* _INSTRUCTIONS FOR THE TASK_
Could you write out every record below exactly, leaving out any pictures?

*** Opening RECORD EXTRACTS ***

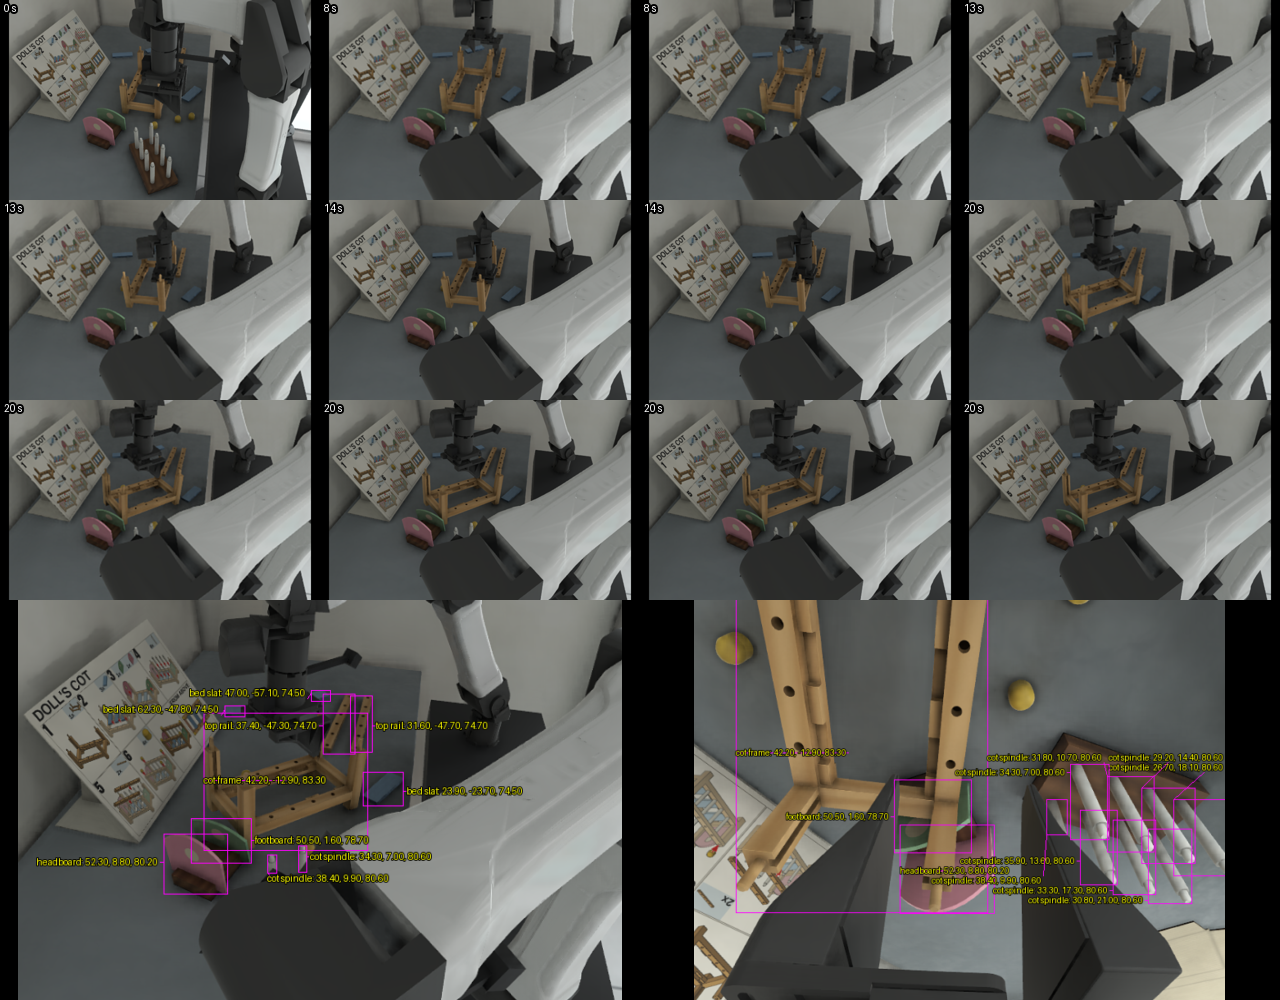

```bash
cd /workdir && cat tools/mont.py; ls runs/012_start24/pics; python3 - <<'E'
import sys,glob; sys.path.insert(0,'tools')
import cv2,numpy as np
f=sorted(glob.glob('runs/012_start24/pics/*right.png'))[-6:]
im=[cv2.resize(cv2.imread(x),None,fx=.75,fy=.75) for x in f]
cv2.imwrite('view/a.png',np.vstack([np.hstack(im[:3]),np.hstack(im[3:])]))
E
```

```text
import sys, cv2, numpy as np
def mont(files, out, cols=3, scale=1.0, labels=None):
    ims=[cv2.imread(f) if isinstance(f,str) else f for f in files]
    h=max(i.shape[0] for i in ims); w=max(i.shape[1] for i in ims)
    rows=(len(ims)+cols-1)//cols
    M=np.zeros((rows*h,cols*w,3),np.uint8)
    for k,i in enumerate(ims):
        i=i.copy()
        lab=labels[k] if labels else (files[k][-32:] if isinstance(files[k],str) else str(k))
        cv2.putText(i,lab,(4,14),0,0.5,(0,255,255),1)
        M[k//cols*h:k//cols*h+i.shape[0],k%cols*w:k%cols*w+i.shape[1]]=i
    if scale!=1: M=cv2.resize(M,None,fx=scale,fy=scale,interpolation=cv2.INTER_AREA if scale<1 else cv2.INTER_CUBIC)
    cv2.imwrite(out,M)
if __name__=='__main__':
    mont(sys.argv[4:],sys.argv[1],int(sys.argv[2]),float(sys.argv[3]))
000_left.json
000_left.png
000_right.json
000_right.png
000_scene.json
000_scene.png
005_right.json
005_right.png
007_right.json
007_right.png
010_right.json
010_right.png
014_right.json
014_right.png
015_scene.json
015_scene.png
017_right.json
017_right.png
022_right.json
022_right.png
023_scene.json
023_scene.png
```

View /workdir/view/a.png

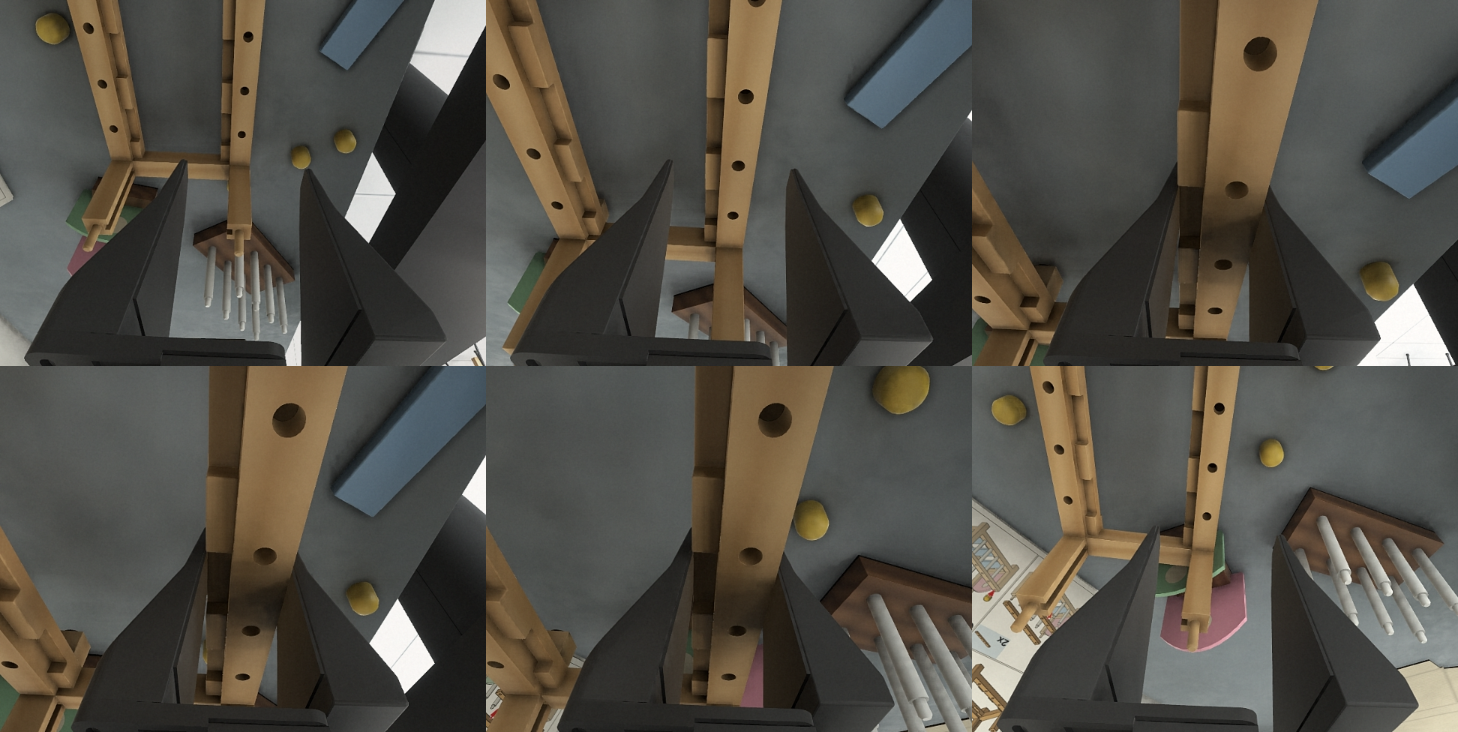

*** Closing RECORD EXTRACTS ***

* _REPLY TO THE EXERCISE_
```bash
cd /workdir && cat tools/mont.py; ls runs/012_start24/pics; python3 - <<'E'
import sys,glob; sys.path.insert(0,'tools')
import cv2,numpy as np
f=sorted(glob.glob('runs/012_start24/pics/*right.png'))[-6:]
im=[cv2.resize(cv2.imread(x),None,fx=.75,fy=.75) for x in f]
cv2.imwrite('view/a.png',np.vstack([np.hstack(im[:3]),np.hstack(im[3:])]))
E
```

```text
import sys, cv2, numpy as np
def mont(files, out, cols=3, scale=1.0, labels=None):
    ims=[cv2.imread(f) if isinstance(f,str) else f for f in files]
    h=max(i.shape[0] for i in ims); w=max(i.shape[1] for i in ims)
    rows=(len(ims)+cols-1)//cols
    M=np.zeros((rows*h,cols*w,3),np.uint8)
    for k,i in enumerate(ims):
        i=i.copy()
        lab=labels[k] if labels else (files[k][-32:] if isinstance(files[k],str) else str(k))
        cv2.putText(i,lab,(4,14),0,0.5,(0,255,255),1)
        M[k//cols*h:k//cols*h+i.shape[0],k%cols*w:k%cols*w+i.shape[1]]=i
    if scale!=1: M=cv2.resize(M,None,fx=scale,fy=scale,interpolation=cv2.INTER_AREA if scale<1 else cv2.INTER_CUBIC)
    cv2.imwrite(out,M)
if __name__=='__main__':
    mont(sys.argv[4:],sys.argv[1],int(sys.argv[2]),float(sys.argv[3]))
000_left.json
000_left.png
000_right.json
000_right.png
000_scene.json
000_scene.png
005_right.json
005_right.png
007_right.json
007_right.png
010_right.json
010_right.png
014_right.json
014_right.png
015_scene.json
015_scene.png
017_right.json
017_right.png
022_right.json
022_right.png
023_scene.json
023_scene.png
```

View /workdir/view/a.png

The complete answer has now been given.